Related Work & Insights¶
- Q-Diffusion: First identified the bimodal distribution problem caused by UNet skip-connections and addressed it with handcrafted segmentation—a non-generalizable special case and a direct inspiration for SegLinear. SegQuant generalizes this from manual rules to automatic graph analysis.
- PTQ4DiT: Achieves strong performance on DiT by exploiting timestep-dynamic activation information, but is incompatible with static graph compilers—a canonical example of the "Compiler Gap" as defined by SegQuant.
- SmoothQuant / SVDQuant: Activation distribution smoothing and low-rank decomposition methods, integrated into SegQuant as pluggable Optimizers, validating the framework's compatibility.
- GPTQ: Hessian-based layer-wise reconstruction calibration, used as the default Calibrator in SegQuant.
- ViDiT-Q / Q-VDiT: Video diffusion quantization methods leveraging temporal redundancy and token-level adaptation. Complementary to SegQuant's general computational graph analysis approach and theoretically integrable as Calibrator components.
- TFMQ-DM / TAC-Diffusion: Temporal feature maintenance and timestep-aware calibration methods; orthogonal techniques that could be integrated as Calibrator components within the SegQuant framework.
Rating¶
- Novelty: ⭐⭐⭐⭐ — The "Compiler Gap" framing is novel and pragmatic; purely static graph-driven semantic quantization is distinctive; the hardware-native design of DualScale is particularly inventive.
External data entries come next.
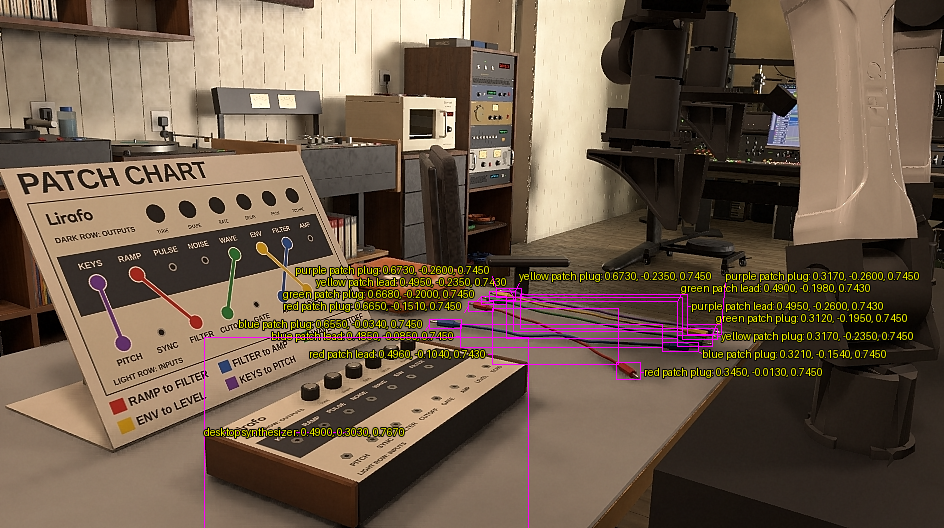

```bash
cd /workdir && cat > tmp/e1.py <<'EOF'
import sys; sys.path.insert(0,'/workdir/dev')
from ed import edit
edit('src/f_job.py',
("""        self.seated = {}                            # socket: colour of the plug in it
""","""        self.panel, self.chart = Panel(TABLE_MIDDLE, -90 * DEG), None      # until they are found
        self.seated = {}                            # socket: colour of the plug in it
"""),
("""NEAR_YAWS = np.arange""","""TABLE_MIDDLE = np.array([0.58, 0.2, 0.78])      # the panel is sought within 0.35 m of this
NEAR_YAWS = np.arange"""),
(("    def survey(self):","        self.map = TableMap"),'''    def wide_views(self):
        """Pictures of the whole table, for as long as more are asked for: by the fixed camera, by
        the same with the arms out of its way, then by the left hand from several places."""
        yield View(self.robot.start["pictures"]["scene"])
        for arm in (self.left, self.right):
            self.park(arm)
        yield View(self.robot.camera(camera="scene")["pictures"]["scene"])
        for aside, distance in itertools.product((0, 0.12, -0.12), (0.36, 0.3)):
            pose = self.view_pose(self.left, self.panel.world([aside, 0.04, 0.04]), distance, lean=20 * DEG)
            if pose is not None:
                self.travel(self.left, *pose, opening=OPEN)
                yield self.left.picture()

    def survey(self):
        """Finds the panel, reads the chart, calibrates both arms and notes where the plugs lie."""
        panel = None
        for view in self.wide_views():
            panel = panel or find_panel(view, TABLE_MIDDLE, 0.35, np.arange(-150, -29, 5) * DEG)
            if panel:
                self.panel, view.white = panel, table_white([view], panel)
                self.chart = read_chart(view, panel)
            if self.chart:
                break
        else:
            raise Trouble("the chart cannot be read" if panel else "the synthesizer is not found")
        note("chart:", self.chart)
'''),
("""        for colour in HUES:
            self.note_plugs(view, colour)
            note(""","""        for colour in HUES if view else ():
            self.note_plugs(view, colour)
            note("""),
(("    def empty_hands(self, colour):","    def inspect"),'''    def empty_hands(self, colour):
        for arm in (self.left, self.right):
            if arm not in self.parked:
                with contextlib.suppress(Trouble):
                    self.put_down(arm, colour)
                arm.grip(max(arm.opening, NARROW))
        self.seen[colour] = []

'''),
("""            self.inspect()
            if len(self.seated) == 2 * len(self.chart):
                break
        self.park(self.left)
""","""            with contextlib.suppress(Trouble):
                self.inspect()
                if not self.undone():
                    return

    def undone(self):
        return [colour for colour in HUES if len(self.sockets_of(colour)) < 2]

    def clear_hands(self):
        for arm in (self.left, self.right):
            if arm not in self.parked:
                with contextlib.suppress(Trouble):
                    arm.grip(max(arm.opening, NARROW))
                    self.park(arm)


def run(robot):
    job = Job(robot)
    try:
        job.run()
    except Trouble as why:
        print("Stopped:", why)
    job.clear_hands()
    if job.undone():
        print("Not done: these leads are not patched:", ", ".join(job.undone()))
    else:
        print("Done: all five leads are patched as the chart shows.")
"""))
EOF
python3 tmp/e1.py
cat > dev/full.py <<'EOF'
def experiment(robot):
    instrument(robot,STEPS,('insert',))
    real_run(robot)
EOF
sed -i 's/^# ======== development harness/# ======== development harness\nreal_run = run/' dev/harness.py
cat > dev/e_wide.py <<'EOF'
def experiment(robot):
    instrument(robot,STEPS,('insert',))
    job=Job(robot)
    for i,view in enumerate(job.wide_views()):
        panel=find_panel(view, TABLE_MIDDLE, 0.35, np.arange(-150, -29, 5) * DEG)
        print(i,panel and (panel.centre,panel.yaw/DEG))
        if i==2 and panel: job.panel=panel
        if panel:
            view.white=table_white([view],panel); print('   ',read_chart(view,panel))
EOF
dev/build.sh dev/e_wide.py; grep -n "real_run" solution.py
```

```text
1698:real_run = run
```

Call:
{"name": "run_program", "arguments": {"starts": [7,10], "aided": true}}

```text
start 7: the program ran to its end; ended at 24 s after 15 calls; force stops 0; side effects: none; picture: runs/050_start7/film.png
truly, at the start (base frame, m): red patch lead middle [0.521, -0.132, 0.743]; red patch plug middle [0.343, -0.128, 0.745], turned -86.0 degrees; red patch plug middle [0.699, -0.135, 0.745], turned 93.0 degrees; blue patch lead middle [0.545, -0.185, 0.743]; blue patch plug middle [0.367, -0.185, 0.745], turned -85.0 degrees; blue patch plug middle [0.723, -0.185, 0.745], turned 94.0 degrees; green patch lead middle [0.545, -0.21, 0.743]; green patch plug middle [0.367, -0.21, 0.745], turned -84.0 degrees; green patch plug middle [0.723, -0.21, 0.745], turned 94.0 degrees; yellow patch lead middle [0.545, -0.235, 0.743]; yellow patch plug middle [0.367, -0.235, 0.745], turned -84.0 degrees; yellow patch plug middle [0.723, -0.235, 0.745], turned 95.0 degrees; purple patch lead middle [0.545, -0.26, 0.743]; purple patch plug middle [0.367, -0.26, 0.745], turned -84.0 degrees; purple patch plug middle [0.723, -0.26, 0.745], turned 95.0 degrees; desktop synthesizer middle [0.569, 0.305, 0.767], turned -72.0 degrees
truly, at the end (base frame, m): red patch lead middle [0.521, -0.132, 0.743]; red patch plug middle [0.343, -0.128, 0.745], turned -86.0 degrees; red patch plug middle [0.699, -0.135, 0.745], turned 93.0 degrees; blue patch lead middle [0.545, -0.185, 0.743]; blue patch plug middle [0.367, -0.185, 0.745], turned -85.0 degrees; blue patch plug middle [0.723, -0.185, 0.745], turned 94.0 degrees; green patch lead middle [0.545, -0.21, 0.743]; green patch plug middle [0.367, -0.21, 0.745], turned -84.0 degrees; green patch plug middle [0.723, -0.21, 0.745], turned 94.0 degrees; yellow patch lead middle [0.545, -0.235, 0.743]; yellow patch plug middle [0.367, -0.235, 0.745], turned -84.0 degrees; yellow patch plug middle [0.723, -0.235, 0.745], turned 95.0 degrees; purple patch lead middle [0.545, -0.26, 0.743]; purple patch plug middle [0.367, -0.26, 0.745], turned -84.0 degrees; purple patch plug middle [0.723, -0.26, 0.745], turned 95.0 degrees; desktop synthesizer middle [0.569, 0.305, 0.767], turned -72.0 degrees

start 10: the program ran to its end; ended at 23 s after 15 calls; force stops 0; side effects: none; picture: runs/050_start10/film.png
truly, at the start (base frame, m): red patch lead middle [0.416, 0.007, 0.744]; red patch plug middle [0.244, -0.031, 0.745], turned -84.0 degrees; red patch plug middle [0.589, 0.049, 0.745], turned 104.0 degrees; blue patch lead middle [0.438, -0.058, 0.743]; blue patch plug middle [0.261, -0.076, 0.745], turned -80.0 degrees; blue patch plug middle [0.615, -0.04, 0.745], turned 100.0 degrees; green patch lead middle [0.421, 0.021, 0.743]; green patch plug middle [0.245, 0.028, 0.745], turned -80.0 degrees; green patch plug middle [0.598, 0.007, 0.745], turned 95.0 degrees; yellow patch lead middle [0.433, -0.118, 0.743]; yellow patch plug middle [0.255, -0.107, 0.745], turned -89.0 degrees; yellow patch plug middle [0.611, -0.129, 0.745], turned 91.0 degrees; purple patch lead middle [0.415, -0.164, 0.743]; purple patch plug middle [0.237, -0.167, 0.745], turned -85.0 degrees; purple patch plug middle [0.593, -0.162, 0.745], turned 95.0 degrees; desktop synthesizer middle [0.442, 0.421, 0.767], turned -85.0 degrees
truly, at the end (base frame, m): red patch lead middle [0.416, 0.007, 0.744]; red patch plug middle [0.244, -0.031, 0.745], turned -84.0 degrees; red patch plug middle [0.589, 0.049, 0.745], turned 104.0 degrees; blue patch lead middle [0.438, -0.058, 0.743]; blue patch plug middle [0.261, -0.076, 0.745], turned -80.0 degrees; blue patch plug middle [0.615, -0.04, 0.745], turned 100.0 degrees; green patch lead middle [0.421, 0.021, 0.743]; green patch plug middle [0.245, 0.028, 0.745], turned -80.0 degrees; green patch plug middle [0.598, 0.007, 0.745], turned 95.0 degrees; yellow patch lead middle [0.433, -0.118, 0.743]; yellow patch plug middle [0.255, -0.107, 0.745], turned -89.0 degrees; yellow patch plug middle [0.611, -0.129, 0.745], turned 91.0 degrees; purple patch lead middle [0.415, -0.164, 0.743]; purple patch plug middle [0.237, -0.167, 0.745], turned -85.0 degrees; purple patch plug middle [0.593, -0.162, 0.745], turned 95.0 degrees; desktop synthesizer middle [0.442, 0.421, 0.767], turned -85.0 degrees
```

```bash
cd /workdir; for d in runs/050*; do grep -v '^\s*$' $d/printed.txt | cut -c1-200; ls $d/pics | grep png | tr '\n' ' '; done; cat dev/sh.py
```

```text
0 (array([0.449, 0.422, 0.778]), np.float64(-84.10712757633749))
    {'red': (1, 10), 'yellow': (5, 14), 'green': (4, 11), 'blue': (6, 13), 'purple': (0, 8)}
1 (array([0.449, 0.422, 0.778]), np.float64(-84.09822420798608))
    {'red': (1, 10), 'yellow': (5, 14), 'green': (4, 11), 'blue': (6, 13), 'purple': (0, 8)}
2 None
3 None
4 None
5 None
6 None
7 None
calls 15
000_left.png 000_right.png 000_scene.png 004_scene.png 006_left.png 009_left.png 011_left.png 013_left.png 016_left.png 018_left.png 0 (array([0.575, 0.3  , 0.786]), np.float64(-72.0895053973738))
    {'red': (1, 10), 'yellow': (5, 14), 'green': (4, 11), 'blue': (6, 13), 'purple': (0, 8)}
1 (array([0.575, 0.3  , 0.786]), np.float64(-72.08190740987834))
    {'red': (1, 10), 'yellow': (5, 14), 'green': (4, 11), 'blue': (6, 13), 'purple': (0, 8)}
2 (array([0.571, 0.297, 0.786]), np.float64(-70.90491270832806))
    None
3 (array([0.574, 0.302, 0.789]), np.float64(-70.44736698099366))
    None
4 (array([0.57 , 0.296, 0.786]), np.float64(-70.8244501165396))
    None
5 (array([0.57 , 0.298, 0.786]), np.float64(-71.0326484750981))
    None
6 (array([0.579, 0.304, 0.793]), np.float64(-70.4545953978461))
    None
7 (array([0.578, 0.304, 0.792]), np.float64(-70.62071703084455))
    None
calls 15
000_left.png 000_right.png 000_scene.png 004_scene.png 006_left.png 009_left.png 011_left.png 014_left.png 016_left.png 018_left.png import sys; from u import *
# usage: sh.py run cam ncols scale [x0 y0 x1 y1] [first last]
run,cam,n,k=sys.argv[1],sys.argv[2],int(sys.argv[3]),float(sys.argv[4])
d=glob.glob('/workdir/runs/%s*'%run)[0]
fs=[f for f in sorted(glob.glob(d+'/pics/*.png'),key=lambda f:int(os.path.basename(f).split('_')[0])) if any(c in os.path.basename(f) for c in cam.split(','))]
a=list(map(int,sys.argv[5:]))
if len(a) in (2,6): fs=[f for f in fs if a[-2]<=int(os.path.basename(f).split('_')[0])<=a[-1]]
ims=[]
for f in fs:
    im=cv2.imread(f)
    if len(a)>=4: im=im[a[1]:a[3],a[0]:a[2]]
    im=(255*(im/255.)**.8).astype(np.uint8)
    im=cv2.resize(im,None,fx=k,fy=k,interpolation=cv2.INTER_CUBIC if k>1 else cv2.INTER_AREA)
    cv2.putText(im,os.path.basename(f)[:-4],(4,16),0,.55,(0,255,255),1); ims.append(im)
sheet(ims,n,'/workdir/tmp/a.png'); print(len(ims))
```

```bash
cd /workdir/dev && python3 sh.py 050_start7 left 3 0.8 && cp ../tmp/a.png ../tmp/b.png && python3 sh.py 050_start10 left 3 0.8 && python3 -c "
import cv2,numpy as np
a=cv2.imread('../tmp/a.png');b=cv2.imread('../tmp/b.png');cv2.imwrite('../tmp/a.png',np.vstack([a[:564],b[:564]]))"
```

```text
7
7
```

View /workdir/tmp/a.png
- Experimental Thoroughness: ⭐⭐⭐⭐ — Three architectures (SD3.5-DiT / FLUX-DiT / SDXL-UNet), three precision levels (W8A8 / W4A8 / W8A8fp), three datasets, five evaluation metrics, and complete ablation studies.
- Writing Quality: ⭐⭐⭐⭐ — Clear framework hierarchy, precise and compelling problem definition (Compiler Gap), concise mathematical derivations, and information-rich figures and tables.
- Value: ⭐⭐⭐⭐⭐ — Directly applicable to industrial deployment; the modular design enables use as a unified quantization platform.